AUTHOR=Lv Xiu-Fang , Zhong Hui , Yang Hao-Jiang , He Li , Xiong Mei , Zhang Xiao-Ling , Wang Li , Fang Wang , Wu Jin TITLE=Study on the postoperative visual function recovery of children with concomitant exotropia based on an augmented reality plasticity model JOURNAL=Frontiers in Psychology VOLUME=14 YEAR=2023 URL=https://www.frontiersin.org/journals/psychology/articles/10.3389/fpsyg.2023.1025577 DOI=10.3389/fpsyg.2023.1025577 ISSN=1664-1078 ABSTRACT=Objective

This study aimed to investigate the clinical application effect of an augmented reality (AR) plasticity model on the postoperative visual function recovery of children with concomitant exotropia.

Methods

Between September 2019 and October 2021, 28 patients with concomitant exotropia who visited Shenzhen Children’s Hospital (9 male and 19 female) were enrolled in this study. The average age of the patients was 6.4 ± 1.8 years.
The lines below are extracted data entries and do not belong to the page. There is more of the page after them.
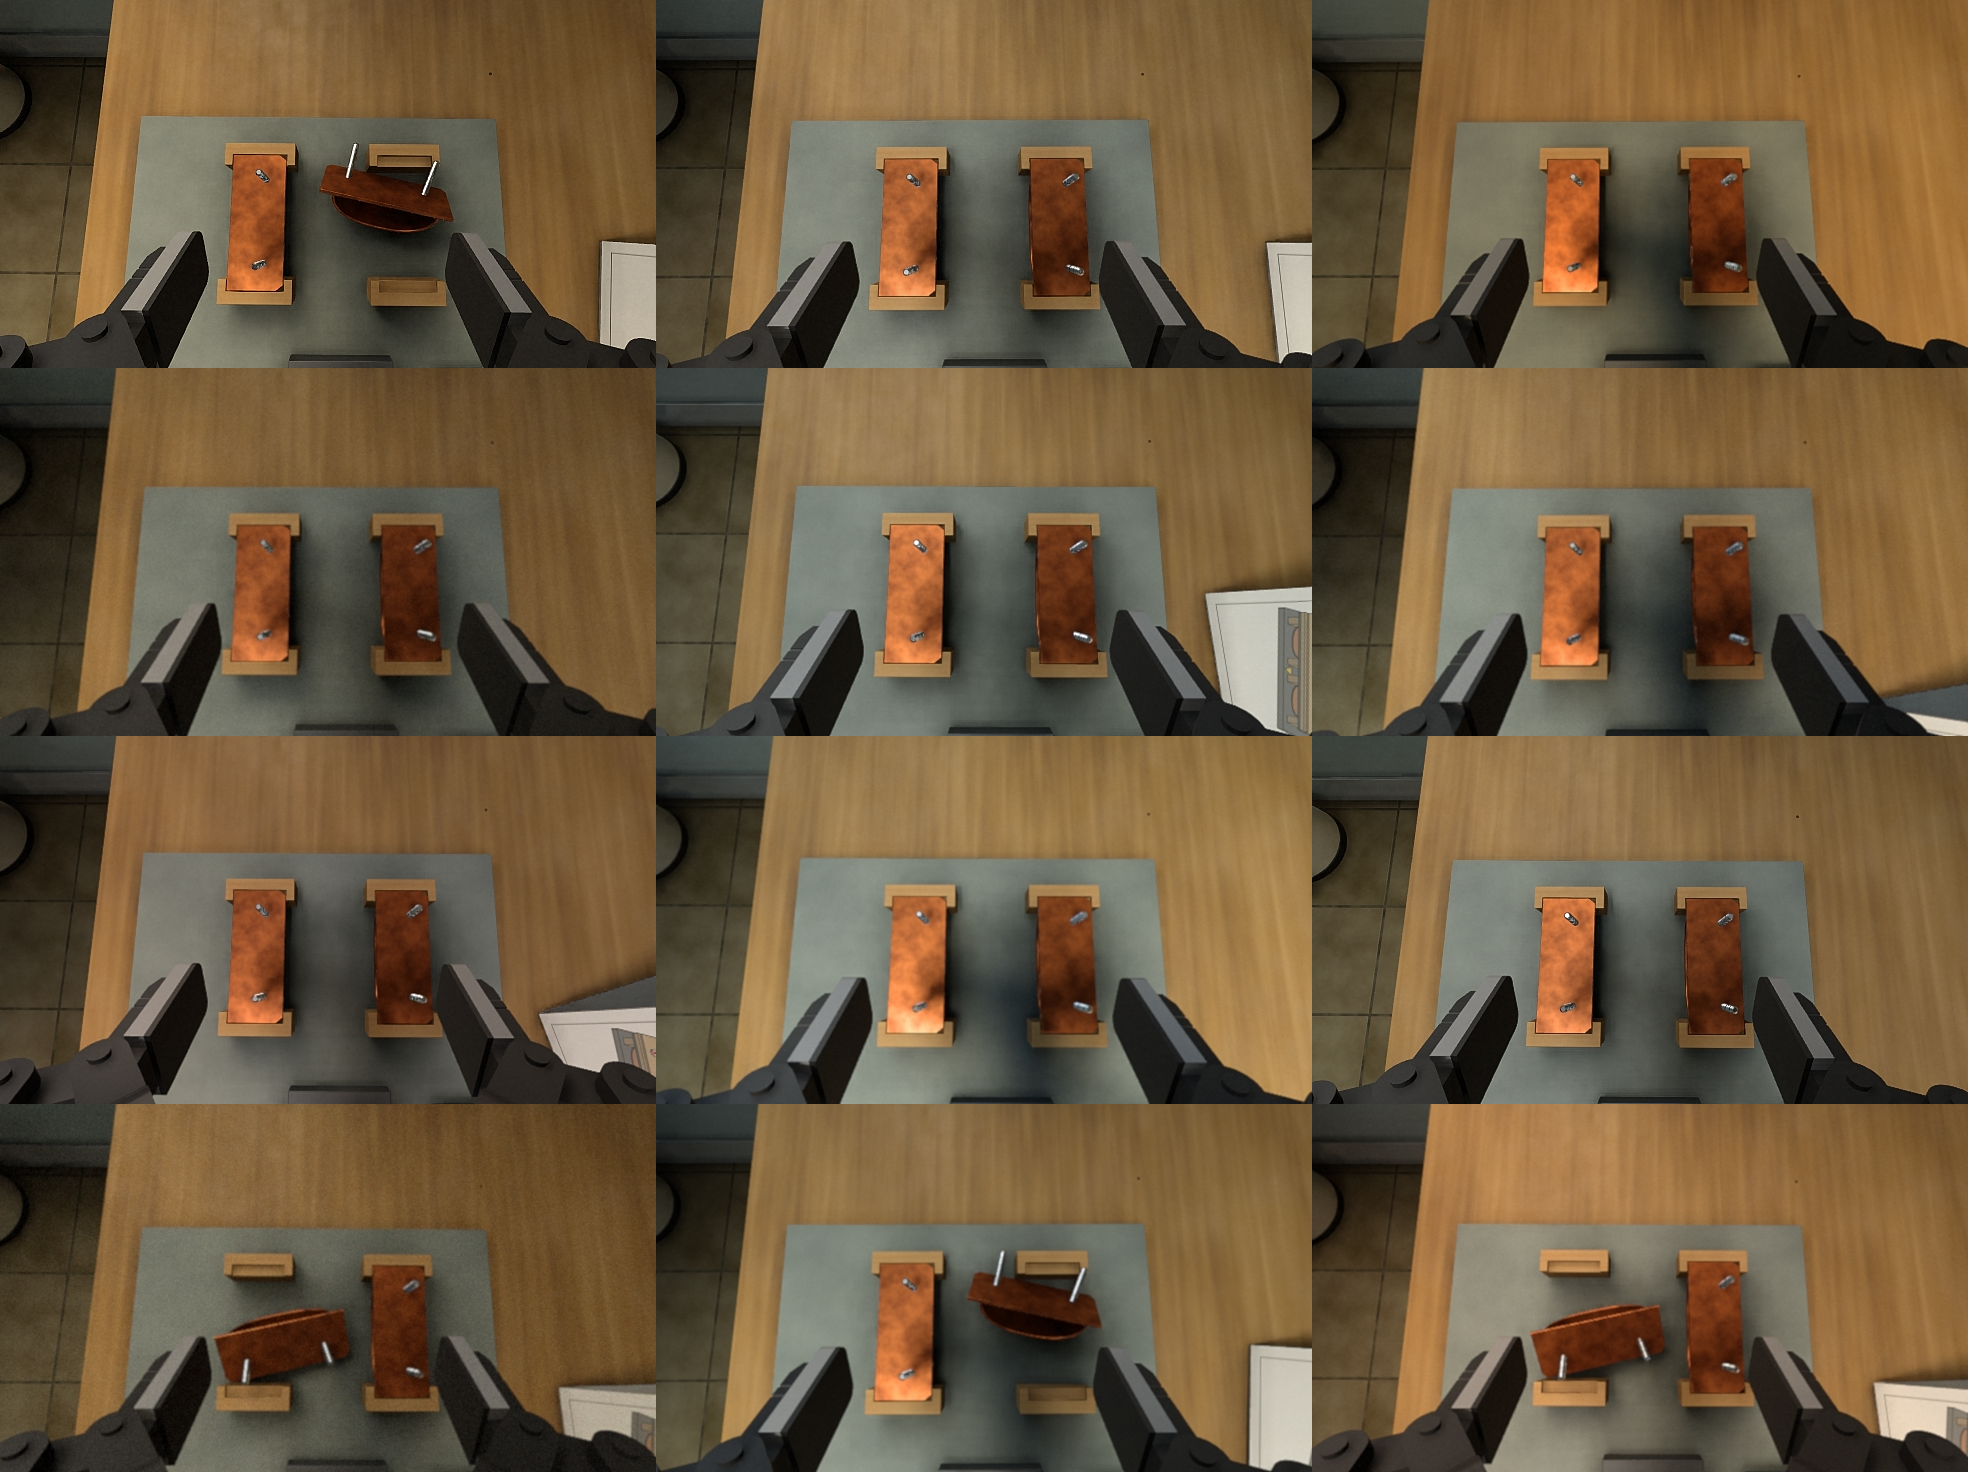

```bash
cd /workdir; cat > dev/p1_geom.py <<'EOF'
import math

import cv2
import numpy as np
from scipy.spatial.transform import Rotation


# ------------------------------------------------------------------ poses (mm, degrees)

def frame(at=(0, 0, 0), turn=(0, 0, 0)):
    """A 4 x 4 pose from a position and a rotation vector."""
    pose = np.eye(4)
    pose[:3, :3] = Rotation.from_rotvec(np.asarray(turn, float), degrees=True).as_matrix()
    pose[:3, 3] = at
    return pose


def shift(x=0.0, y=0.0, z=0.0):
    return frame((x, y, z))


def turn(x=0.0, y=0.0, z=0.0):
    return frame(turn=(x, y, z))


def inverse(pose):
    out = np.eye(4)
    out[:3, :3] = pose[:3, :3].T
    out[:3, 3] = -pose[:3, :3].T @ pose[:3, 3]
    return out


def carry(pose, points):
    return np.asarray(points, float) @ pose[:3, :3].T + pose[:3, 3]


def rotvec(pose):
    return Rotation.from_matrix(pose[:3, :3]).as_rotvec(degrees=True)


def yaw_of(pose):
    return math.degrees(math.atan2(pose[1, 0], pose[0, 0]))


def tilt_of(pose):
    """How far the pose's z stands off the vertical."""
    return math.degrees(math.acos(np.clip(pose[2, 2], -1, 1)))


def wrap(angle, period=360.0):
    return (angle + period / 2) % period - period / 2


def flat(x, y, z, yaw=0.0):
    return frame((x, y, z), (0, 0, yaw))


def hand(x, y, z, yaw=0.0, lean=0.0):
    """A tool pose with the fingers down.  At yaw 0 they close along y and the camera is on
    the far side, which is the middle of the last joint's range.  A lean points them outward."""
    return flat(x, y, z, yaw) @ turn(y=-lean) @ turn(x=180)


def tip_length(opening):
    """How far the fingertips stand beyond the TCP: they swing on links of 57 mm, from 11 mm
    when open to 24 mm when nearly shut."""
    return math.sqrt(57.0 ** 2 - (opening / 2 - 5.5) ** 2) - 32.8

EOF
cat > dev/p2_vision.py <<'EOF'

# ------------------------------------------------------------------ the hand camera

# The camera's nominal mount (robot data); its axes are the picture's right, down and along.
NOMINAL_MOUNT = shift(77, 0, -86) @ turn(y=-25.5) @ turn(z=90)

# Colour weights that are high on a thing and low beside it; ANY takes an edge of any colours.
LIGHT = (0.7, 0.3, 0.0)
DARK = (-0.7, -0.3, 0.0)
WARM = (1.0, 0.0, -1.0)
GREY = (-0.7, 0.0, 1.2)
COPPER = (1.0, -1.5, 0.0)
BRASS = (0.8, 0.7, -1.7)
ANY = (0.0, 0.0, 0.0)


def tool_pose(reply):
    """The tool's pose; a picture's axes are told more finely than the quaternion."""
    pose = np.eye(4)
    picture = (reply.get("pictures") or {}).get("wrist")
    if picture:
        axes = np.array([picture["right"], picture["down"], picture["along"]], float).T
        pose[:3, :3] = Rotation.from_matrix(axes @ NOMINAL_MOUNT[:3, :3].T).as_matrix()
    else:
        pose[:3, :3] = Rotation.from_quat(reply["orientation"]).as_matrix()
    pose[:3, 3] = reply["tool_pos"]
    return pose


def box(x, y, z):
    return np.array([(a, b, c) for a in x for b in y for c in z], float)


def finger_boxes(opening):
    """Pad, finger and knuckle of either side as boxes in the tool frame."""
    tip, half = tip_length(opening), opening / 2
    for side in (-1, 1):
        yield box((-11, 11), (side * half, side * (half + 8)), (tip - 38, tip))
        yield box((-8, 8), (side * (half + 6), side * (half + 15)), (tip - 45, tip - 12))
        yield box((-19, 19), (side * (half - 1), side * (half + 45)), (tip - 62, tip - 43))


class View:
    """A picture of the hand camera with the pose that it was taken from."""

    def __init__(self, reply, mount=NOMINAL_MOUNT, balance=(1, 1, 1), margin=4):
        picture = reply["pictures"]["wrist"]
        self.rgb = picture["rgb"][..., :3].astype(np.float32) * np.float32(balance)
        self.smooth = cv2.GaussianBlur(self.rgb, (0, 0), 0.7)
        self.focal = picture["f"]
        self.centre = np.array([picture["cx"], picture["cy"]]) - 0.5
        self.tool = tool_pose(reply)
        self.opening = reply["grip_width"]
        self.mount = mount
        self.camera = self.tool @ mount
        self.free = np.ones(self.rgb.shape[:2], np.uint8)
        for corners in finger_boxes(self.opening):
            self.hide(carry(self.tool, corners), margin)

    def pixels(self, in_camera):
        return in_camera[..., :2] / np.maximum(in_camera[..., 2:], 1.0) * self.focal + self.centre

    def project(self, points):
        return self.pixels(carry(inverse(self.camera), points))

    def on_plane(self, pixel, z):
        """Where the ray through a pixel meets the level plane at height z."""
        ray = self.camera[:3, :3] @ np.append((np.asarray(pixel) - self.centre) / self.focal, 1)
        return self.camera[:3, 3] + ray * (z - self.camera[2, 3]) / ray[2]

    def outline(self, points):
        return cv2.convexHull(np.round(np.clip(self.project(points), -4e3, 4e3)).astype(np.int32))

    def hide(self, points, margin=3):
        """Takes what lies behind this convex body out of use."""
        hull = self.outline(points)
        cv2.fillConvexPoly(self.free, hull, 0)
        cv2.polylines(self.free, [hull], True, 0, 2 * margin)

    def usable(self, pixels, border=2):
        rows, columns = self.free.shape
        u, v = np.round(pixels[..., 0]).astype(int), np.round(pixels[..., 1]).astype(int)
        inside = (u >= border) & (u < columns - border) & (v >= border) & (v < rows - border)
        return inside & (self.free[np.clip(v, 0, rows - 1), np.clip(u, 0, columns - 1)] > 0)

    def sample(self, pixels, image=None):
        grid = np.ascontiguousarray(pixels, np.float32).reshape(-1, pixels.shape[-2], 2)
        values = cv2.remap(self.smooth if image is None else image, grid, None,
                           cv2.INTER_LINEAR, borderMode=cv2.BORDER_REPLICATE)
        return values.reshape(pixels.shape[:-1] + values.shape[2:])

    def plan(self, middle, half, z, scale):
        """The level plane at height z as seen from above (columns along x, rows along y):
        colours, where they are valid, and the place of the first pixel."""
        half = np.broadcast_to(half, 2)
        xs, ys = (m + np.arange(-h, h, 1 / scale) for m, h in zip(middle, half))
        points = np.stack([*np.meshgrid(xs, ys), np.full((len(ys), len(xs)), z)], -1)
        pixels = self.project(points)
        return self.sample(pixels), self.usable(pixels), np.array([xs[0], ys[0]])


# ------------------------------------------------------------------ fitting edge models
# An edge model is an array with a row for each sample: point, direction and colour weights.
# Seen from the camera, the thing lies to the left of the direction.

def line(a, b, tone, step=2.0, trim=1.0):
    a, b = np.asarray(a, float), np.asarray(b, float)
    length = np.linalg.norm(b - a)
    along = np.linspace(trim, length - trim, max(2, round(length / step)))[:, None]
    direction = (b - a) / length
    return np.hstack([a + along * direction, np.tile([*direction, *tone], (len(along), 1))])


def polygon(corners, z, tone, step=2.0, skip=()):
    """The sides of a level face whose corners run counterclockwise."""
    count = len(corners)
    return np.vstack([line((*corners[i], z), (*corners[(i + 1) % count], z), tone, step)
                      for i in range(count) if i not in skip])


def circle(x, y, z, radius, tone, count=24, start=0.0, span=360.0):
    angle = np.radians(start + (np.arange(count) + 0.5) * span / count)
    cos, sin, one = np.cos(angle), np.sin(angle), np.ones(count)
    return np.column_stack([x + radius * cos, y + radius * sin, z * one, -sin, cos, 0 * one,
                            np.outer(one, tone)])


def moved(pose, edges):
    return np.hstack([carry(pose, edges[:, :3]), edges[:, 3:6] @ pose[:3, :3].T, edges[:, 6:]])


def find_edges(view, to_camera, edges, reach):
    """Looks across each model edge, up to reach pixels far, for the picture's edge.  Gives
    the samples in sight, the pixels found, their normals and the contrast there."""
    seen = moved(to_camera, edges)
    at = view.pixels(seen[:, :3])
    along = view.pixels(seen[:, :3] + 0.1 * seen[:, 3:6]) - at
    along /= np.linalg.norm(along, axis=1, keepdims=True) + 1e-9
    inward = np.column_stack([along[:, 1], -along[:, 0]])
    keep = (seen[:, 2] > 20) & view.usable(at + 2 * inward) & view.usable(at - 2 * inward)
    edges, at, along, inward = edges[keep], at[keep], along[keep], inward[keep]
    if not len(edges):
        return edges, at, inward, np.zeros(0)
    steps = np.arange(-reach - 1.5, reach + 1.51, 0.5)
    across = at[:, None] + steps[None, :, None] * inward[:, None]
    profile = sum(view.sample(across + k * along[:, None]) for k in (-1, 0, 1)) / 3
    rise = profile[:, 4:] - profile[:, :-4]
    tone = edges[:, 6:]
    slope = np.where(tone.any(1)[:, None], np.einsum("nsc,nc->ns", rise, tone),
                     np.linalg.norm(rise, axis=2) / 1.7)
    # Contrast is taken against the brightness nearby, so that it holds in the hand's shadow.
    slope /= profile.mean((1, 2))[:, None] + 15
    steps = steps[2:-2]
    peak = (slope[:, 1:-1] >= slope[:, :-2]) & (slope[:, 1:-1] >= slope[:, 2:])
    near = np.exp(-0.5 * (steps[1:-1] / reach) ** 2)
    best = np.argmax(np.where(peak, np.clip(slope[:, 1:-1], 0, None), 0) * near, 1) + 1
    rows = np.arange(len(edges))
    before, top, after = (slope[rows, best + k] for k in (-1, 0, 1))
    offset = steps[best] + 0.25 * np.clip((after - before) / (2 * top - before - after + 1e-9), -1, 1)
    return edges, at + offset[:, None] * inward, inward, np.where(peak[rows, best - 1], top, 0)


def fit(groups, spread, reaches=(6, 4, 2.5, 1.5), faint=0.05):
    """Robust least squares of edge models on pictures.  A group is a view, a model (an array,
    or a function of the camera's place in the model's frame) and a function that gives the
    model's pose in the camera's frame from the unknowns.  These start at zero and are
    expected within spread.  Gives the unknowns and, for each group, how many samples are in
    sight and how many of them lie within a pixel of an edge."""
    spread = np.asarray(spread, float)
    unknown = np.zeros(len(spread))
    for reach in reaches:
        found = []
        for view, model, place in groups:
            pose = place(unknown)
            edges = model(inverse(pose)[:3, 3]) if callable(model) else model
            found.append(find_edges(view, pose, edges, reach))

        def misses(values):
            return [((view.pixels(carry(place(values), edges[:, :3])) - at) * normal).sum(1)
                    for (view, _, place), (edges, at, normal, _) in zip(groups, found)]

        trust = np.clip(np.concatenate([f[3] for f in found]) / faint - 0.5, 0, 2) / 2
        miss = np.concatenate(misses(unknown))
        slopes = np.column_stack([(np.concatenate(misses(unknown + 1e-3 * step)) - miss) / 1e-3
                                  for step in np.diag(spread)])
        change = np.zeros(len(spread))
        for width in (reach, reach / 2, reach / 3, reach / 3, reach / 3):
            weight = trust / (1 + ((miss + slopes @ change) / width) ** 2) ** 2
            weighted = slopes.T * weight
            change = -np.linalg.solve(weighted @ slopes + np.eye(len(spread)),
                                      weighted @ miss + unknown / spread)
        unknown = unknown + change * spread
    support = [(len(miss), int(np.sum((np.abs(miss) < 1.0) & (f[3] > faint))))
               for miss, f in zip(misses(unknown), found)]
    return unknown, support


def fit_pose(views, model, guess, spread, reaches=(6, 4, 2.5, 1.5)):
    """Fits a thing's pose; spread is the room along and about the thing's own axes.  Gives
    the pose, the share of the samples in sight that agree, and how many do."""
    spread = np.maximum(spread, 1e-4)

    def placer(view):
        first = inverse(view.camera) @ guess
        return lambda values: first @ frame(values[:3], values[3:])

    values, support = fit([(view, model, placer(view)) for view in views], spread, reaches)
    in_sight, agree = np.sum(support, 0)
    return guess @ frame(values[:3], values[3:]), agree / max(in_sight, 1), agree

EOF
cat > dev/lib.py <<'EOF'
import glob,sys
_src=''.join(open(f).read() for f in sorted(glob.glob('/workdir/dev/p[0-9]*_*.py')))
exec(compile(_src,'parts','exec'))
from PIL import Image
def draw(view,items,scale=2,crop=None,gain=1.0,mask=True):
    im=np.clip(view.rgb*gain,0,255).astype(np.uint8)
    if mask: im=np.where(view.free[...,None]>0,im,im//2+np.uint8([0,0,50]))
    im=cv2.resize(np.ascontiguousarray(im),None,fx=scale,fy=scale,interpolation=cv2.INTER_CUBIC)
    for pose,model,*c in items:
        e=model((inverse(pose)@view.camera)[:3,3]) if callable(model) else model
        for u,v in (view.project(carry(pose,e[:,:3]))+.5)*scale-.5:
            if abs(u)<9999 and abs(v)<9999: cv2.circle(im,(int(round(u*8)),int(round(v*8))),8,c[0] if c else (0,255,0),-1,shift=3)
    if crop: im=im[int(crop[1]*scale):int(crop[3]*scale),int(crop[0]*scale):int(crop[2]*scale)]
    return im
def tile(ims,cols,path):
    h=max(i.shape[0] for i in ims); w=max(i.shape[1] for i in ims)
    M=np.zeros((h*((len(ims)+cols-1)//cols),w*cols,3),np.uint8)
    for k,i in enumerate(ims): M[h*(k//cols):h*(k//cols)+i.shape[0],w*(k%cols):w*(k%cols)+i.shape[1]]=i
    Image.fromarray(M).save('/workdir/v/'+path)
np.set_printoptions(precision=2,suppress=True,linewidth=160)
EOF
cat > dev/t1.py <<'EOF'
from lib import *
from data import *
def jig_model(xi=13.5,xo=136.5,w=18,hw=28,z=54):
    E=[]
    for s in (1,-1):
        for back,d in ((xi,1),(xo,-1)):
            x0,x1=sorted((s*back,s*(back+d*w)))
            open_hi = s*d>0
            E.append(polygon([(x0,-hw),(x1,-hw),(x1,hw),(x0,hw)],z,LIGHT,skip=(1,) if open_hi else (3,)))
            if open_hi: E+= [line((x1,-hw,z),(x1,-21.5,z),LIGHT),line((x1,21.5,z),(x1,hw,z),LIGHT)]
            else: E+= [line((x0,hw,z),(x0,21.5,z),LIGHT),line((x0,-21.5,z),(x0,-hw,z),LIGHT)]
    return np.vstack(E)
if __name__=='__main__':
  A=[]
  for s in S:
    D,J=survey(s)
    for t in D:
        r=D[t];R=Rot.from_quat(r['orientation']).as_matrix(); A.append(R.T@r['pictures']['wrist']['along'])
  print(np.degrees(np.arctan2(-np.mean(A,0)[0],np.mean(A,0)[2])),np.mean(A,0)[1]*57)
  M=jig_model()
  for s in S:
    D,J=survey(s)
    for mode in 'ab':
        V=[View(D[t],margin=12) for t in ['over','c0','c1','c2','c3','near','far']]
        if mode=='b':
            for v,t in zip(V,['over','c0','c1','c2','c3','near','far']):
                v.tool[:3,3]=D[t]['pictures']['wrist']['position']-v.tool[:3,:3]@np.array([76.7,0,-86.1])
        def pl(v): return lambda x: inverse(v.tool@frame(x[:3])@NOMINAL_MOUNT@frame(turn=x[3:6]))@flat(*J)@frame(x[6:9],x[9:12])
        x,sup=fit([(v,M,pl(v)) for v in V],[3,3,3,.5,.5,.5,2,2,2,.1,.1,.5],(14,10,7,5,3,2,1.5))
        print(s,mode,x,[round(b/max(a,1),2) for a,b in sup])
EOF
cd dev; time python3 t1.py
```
Postoperative rehabilitation training was conducted using a personalized AR binocular visual perception plasticity model developed based on the patient’s examination results. After 1 month, 3 months, and 6 months of training, the patients returned to the hospital for examinations of perceptual eye position, static zero-order stereopsis, dynamic first-order fine stereopsis, and dynamic second-order coarse stereopsis to compare the changes in eye position control and stereovision function.

Results

After 6 months of eye position training, the horizontal perception eye position of the 28 patients was significantly lower than that before training. The difference in eye position at the first and third months compared with that before training was not statistically significant (1st month: z = −2.255, p = 0.024 > 0.017; 3rd month: z = −2.277, p = 0.023 > 0.017; 6th month: z = −3.051, p = 0.002 < 0.017). The difference in vertical perceptual eye position after training compared with that before training was not statistically significant (1st month: z = −0.252, p = 0.801 > 0.017; 3rd month: z = −1.189, p = 0.234 > 0.017; 6th month: z = −2.225, p = 0.026 > 0.017). The difference in 0.8-m static zero-order stereopsis before and after training was not statistically significant (1st month: z = −2.111, p = 0.035 > 0.017; 3rd month: z = −1.097, p = 0.273 > 0.017; 6th month: z = −1.653, p = 0.098 > 0.017). The 1.5-m static zero-order stereopsis was improved after 1 month, 3 months, and 6 months of training compared with that before training (1st month: z = −3.134, p = 0.002 < 0.017; 3rd month: z = −2.835, p = 0.005 < 0.017; 6th month: z = −3.096, p = 0.002 < 0.017). Dynamic first-order fine stereopsis and dynamic second-order coarse stereopsis were measured in the 28 patients before and after training. Patients 1 and 18 had no dynamic first-order fine stereopsis before training, but both regained dynamic stereopsis after 1 month, 3 months, and 6 months of training. Patient 16 had no dynamic first-order fine stereopsis or dynamic second-order coarse stereopsis before training, but first-order and second-order stereopsis had been reconstructed after 1 month, 3 months, and 6 months of training.

Conclusion

Concomitant exotropia surgery improved the basic problem of eye position at the ocular muscle level, but the patient’s perceptual eye position and visual function defects at the brain visual level remained. This might partly explain the poor postoperative clinical effect. The AR plasticity model can improve patients’ horizontal perceptual eye position and multi-dimensional stereoscopic function, and its clinical effect warrants further study.